Find smallest common organization for employees
Company: Atlassian
Role: Software Engineer
Category: Coding & Algorithms
Difficulty: medium
Interview Round: Technical Screen
You are given an organization structure and employee-to-organization membership. Define any reasonable data structures you need.
## Part 1 (base)
Assume the org structure is a **tree** (each org has at most one parent). Each employee belongs to **exactly one** org node.
Implement a function that returns the **smallest / lowest** organization that contains **both** employees (i.e., the lowest common ancestor org of their org nodes).
- Input: `employeeAId`, `employeeBId`
- Output: the org id/node representing the minimal common org
- You may assume each org node can have a `parent` pointer.
## Part 2 (follow-up)
Now assume an employee can belong to **multiple** orgs in the same org tree.
Implement a function that returns the **minimal** org that contains both employees, meaning:
- the returned org is an ancestor of **at least one** org of employee A, and
- an ancestor of **at least one** org of employee B,
- and among all such orgs, it is the “lowest/smallest” one (closest to the employees).

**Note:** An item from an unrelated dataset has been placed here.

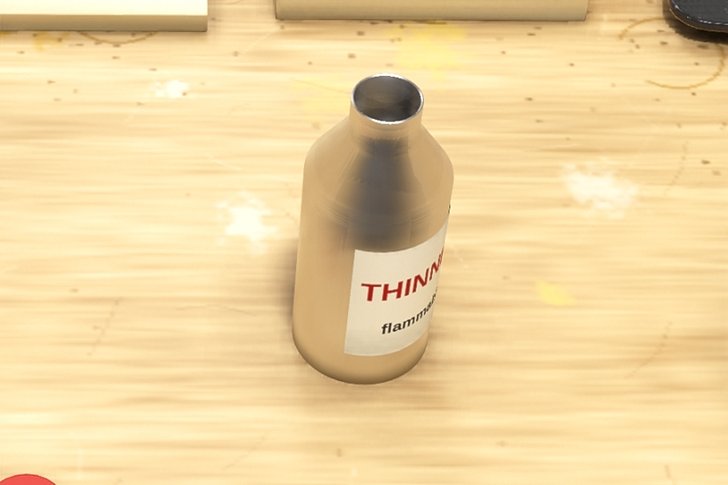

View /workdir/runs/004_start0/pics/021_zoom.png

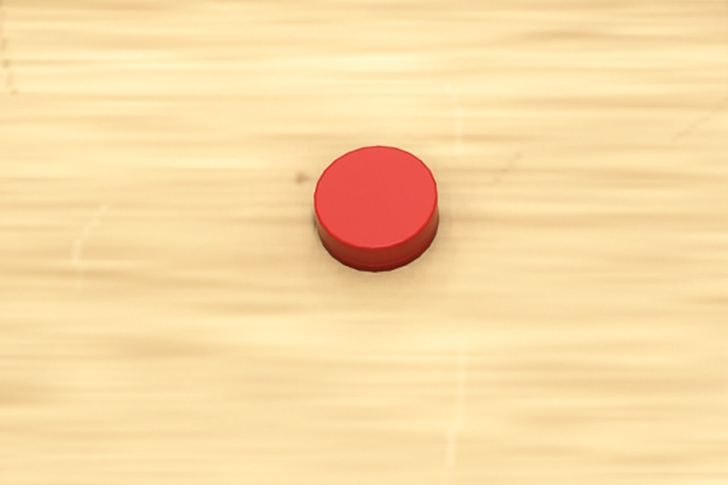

Clarify how you break ties if there are multiple valid minimal orgs.
## Part 3 (follow-up)
Now assume an org can belong to **multiple parent orgs** (i.e., the org structure is a **DAG**, not a tree). Employees may still belong to one or multiple orgs.
Return the set of **minimal common org(s)** that satisfy the condition above. (There may be more than one minimal common org in a DAG.)
- Define precisely what “minimal” means in a DAG (e.g., no descendant of that org is also a common org).
## Part 4 (follow-up / discussion)
The membership edges (employee→org and org→org) can change over time.
Discuss how you would support:
- `add/remove` employee membership edges
- `add/remove` org-to-org edges (while preventing cycles if you require a DAG)
- repeated queries for minimal common org(s)
State what time/space tradeoffs you would target and any constraints/assumptions (e.g., number of orgs, number of employees, query/update ratio).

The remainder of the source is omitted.